Imagery of Regent people and campus

Mayors Speak at Annual ELS Forum

By Amanda Morad | March 27, 2014

(L-R) Will Sessoms; Kenneth Wright; Linda Johnson; Paul Fraim; Alan Krasnoff; Dr. Paul Bonicelli, Regent's Executive Vice President.
Photo by Alex Perry

Before an audience of 420 at Regent University's Executive Leadership Series luncheon, the leaders of South Hampton Roads gathered on Thursday, March 27, to discuss the most pressing issues of the region: transportation, military downsizing and diversity.

See more photos.

Mayors from five cities shared their vision for the future of Virginia's first and largest region. Dr. Alan Krasnoff, mayor of Chesapeake; Paul Fraim, mayor of Norfolk; Kenneth Wright, mayor of Portsmouth; Linda Johnson, mayor of Suffolk; and William Sessoms, mayor of Virginia Beach, participated.
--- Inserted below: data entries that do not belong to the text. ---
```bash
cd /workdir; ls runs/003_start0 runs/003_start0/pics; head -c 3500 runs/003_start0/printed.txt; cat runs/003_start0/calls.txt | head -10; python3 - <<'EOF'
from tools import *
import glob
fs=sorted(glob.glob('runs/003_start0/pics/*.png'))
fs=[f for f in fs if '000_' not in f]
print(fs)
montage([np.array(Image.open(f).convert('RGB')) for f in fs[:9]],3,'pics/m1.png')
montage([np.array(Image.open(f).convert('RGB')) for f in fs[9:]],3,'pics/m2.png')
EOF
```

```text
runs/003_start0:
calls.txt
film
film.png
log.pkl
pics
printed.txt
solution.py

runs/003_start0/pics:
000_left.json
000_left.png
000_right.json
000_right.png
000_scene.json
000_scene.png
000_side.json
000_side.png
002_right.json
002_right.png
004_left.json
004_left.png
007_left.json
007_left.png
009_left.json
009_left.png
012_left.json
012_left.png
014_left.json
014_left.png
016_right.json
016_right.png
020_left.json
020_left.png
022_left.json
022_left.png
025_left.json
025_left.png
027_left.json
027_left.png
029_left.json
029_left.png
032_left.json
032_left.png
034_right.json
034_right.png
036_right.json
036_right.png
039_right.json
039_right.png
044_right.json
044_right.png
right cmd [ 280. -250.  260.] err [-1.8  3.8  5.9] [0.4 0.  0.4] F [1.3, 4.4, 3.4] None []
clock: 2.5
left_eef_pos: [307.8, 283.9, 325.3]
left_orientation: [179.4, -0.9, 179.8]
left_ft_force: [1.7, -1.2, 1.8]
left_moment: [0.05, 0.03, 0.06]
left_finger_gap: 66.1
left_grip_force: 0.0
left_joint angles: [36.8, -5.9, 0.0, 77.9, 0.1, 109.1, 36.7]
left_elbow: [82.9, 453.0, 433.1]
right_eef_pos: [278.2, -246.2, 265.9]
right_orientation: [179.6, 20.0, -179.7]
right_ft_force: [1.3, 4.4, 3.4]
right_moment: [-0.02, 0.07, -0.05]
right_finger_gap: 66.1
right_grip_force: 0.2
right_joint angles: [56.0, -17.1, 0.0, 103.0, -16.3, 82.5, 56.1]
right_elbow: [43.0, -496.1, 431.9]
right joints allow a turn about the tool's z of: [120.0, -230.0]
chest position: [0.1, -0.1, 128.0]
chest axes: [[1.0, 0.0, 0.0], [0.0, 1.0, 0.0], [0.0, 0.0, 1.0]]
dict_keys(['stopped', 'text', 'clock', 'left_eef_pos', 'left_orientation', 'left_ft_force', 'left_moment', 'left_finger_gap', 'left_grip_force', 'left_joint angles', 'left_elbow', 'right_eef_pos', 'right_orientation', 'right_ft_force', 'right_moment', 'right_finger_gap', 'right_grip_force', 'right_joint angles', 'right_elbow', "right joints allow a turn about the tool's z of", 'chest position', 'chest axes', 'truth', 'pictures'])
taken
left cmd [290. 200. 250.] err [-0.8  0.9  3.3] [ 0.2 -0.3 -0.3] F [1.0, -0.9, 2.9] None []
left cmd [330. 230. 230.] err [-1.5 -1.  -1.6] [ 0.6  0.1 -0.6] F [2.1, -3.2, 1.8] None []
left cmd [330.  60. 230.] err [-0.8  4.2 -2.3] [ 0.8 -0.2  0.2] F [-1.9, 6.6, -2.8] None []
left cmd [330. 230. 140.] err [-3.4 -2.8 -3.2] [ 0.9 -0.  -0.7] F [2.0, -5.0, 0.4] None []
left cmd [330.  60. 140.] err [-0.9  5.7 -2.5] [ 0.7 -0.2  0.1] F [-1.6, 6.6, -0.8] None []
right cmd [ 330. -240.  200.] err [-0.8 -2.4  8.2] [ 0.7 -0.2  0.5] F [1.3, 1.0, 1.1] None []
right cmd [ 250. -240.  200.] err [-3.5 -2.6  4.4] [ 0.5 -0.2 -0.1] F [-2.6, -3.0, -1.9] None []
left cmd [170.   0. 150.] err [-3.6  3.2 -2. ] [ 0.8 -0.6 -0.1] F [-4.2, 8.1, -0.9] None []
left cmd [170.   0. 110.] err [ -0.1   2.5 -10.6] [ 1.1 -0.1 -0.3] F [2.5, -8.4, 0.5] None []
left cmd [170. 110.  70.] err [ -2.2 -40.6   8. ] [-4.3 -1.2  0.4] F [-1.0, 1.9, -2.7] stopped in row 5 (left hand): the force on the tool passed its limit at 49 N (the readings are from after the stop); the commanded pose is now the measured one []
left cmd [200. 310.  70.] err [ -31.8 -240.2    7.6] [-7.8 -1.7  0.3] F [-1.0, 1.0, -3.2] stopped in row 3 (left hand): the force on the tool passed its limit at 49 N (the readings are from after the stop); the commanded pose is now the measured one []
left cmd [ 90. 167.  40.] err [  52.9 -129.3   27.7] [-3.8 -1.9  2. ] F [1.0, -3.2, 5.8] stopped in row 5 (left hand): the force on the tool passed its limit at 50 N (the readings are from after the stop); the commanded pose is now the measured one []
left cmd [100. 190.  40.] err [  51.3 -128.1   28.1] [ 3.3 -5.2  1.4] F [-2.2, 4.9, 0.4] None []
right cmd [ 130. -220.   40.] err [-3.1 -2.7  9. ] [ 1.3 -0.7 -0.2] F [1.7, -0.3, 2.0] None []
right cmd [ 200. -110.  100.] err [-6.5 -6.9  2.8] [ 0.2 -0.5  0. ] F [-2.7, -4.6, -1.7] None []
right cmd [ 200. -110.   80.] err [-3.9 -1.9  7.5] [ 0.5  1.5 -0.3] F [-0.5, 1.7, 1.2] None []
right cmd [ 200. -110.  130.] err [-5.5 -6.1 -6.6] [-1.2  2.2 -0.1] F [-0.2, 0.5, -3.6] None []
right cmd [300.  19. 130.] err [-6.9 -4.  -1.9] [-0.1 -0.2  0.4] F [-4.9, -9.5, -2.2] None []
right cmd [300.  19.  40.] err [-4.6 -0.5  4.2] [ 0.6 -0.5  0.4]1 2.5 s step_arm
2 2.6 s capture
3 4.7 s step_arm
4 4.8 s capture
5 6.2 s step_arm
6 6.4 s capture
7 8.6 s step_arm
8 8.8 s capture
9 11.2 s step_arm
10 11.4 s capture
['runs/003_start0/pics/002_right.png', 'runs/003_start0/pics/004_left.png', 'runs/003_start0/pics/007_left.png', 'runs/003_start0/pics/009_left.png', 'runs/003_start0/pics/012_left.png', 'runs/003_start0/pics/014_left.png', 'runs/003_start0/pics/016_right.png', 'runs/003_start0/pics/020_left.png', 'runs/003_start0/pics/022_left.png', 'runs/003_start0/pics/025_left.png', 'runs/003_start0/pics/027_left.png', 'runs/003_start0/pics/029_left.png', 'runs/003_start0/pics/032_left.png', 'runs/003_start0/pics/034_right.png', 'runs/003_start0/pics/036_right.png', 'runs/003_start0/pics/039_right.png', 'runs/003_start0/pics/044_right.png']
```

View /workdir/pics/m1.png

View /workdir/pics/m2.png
The most pressing and unanimously agreed upon subject discussed was transportation. The region is both blessed and plagued with population growth that remains unsupported by its network of streets, highways and mass transit systems. Recent legislation has provided a light at the end of a long tunnel toward progress in this area as plans are set in place to expand major highways and relieve crippling congestion between the region's centers of commerce.

Though all mayors expressed frustration with the introduction of tolls to two high-traffic tunnels in Norfolk and Portsmouth, several recognized them as a necessary step toward significant changes in traffic flow. Residents are already recalibrating how and where they live, shop and get to work according to these changes.

Progress in mass transit systems, especially light rail, are a step in the right direction, they all agreed, but the inherent challenges of building a system that works for the urban Norfolk as well as the more suburban Chesapeake and the seasonal Virginia Beach Oceanfront make aggressive steps difficult to take. The mayors' primary concern lies in ensuring that commerce can flow freely in and out of the region.

Related to this flow of commerce is the region's dependence on the military. Sequestration was a topic of debate at last year's forum, but now that these changes are being put in place, the effects on the local economy are emerging. Military presence in the region accounts for 45 percent of its economic assets.

The mayors stressed the need for a more diverse economy in order to gain independence from federal support. While military presence is important to the cultural fabric of the region and will continue to be, several of the mayors alluded to the need for advances in technology, healthcare and energy as viable markets for Hampton Roads given its resources.

One topic that has come in and out of local legislation talks is that of gaming, casino gambling in particular. On this front the region's mayors are unified, that it's not an industry they want to invest resources into. Though there's a case to be made economically, most expressed that gambling was incompatible with the family tourism profile they want the region to maintain.

The topic of diversity came up in several of the mayors' addresses, but in different contexts. While some called for a broader market profile, others brought up the economic inequalities between minorities. Hampton Roads is one of the most racially diverse regions in the nation, but some feel that market opportunities are being missed for minorities. This is due in large part to the history of individualism between the cities in areas where regional cooperation would be beneficial to all cities.

However, brought together by the need for regional cooperation on transportation, the mayors agreed that a rising tide lifts all boats. They also agreed that the cities of South Hampton Roads are working together more often and more effectively than ever before.

Krasnoff served five consecutive terms in Chesapeake's City Council beginning 1990 and was elected mayor in May 2008. He previously served as director of the Chesapeake Juvenile Advisory Board and is a practicing chiropractor.

Norfolk native Fraim has been a member of Norfolk City Council since 1986 and has served as mayor of Norfolk since July 1994. He began a private law practice more than 40 years ago and is president of the law firm Fraim and Fiorella, P.C.

Suffolk's first female mayor, Johnson, was appointed by her colleagues on Suffolk's City Council in 2006 and sworn in as the city's first directly elected mayor in January 2009. Previously, she served as the public information officer for the State Corporation Commission in Richmond and eligibility officer for the Suffolk Department of Social Services.

Wright was elected mayor of Portsmouth on November 2, 2010, and took office two days later. Born and raised in Portsmouth, he is the president and CEO of Wright's Engineering.

Sessoms, a native of Virginia Beach, began his political career in 1988 as an at-large member of the Virginia Beach City Council. In 2008, he was elected mayor. Sessoms has worked with numerous local and regional organizations, including the Life Saving Museum of Virginia, the American Heart Association, the Norfolk State University Foundation and the Tidewater Regional Transit Authority.

This marks the sixth year that Regent's ELS has hosted local elected officials for a Mayors Forum. Held each month, ELS brings together businessmen and women in Hampton Roads to hear from business and leadership experts.